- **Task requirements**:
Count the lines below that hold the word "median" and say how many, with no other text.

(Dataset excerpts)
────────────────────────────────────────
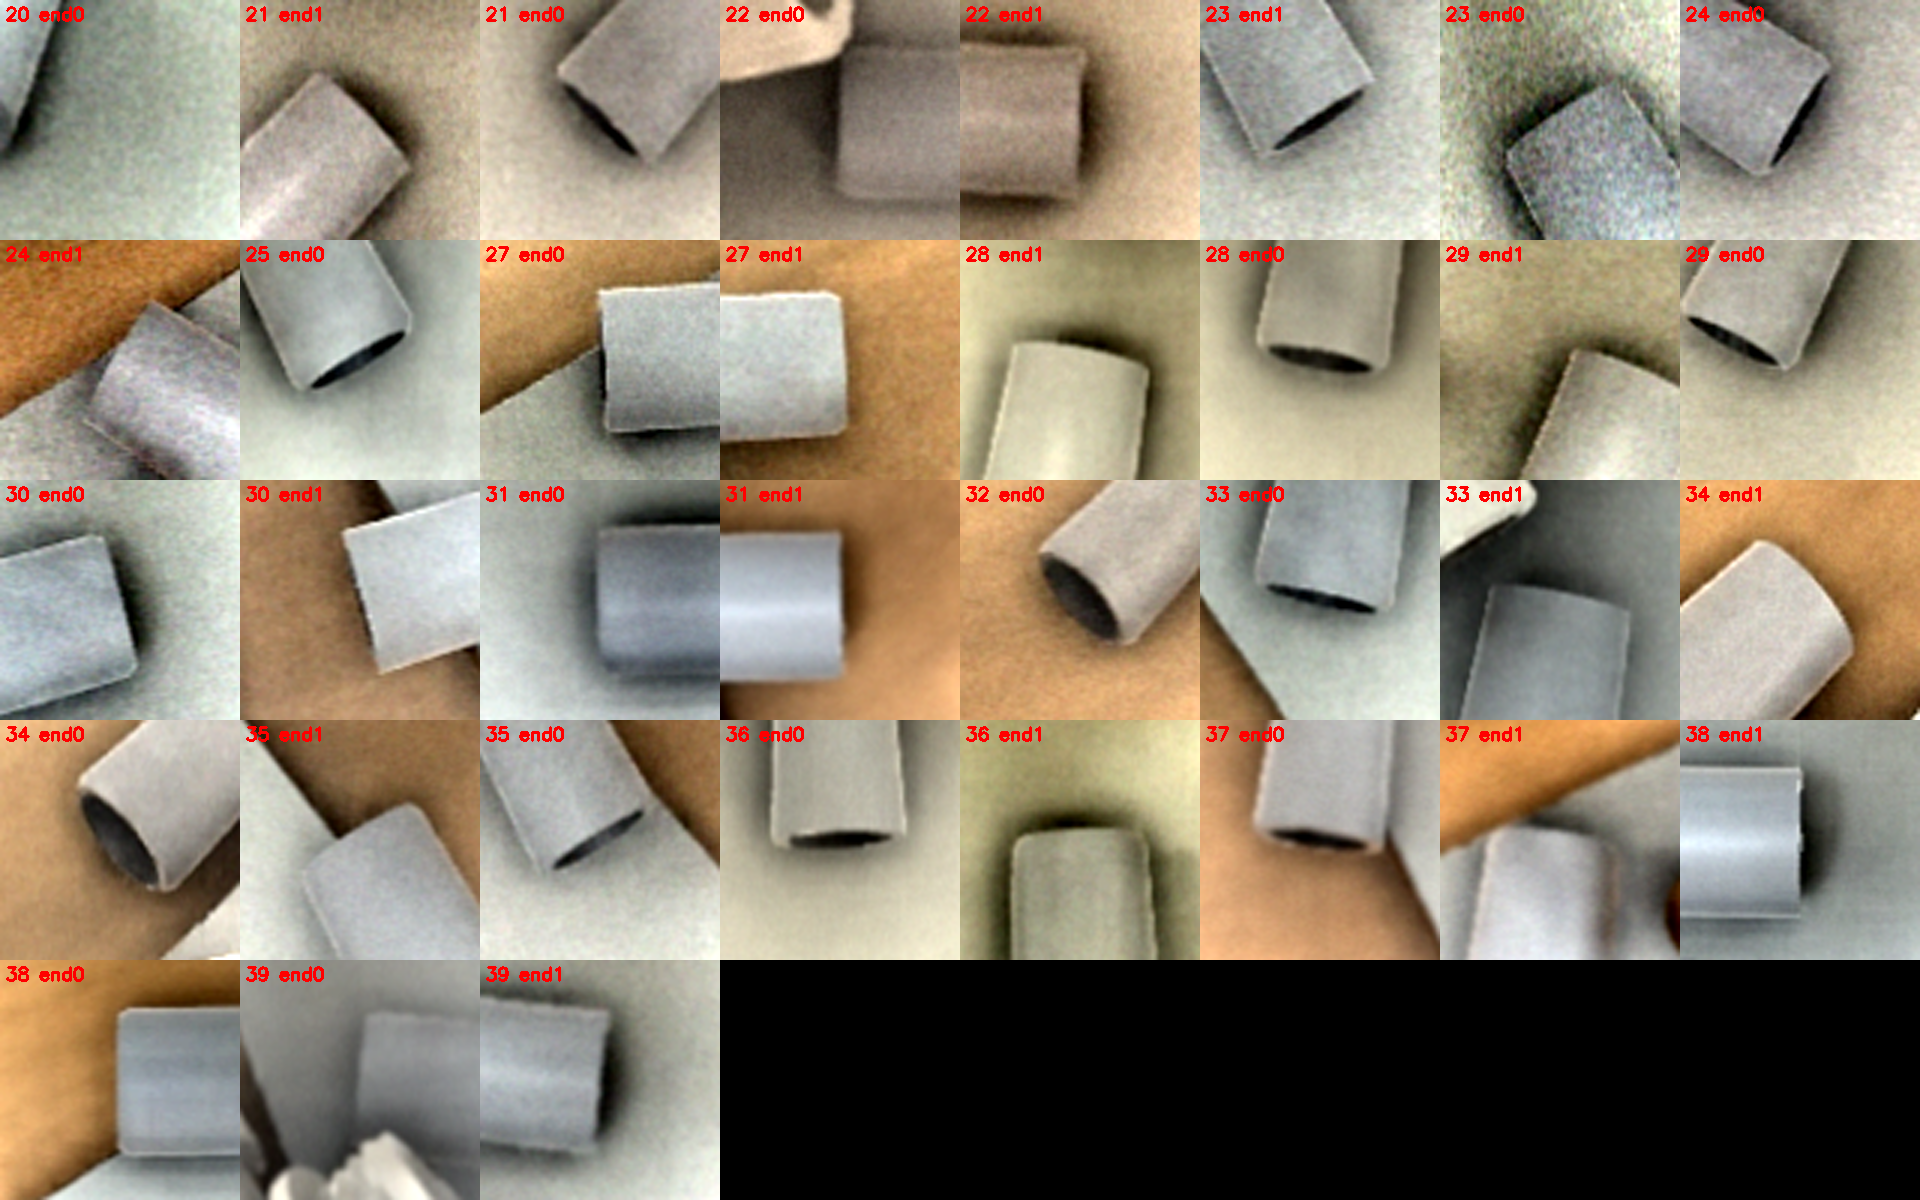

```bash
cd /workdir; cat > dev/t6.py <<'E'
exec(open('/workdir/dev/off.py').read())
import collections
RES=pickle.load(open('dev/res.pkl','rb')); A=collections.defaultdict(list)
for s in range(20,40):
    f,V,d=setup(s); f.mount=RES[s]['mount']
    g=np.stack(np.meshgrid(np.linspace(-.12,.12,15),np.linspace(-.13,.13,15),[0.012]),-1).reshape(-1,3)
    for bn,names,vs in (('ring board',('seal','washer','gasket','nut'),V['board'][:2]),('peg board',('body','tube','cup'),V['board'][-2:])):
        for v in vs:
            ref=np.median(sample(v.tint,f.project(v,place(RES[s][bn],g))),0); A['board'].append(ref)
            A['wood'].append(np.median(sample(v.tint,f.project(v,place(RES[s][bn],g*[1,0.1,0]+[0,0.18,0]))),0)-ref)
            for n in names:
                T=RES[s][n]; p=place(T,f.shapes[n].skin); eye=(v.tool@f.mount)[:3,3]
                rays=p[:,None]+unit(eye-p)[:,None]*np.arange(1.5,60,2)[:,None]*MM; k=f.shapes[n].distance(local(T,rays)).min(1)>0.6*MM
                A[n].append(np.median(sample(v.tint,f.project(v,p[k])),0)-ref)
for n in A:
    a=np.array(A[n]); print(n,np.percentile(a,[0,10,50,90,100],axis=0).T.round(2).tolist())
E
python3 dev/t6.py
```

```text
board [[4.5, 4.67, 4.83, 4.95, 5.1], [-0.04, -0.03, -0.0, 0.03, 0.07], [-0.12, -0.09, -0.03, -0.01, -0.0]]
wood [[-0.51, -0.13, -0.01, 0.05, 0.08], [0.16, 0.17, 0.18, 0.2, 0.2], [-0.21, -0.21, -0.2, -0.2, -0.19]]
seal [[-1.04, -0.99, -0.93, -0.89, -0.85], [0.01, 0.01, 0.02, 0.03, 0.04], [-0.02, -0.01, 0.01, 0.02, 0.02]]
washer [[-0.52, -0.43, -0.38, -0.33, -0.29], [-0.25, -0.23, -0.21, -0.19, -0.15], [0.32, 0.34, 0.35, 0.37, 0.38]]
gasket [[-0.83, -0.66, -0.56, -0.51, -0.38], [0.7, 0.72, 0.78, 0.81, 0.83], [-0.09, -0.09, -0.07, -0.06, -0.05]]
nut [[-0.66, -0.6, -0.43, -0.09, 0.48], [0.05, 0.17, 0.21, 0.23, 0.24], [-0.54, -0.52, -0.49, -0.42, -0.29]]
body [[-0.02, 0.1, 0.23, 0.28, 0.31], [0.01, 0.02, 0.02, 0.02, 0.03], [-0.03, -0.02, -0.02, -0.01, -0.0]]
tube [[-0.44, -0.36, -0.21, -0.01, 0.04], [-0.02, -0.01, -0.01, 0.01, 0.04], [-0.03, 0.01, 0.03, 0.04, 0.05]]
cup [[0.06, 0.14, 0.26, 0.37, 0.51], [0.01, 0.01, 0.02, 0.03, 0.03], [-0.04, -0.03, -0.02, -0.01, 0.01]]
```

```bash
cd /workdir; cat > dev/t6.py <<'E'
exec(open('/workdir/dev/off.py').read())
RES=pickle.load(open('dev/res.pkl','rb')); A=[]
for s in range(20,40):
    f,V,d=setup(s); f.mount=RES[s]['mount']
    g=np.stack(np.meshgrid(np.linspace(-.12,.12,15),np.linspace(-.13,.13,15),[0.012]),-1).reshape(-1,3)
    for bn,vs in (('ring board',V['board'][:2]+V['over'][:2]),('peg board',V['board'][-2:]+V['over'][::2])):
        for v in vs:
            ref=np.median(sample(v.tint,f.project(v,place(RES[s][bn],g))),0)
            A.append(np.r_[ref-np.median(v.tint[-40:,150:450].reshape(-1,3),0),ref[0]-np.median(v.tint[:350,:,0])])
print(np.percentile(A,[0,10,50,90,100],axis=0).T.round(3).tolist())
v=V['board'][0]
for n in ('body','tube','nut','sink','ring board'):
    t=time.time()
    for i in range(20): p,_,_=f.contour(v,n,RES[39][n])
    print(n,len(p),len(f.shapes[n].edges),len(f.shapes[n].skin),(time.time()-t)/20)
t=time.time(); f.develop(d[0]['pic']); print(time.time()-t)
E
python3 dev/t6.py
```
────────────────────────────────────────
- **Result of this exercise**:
5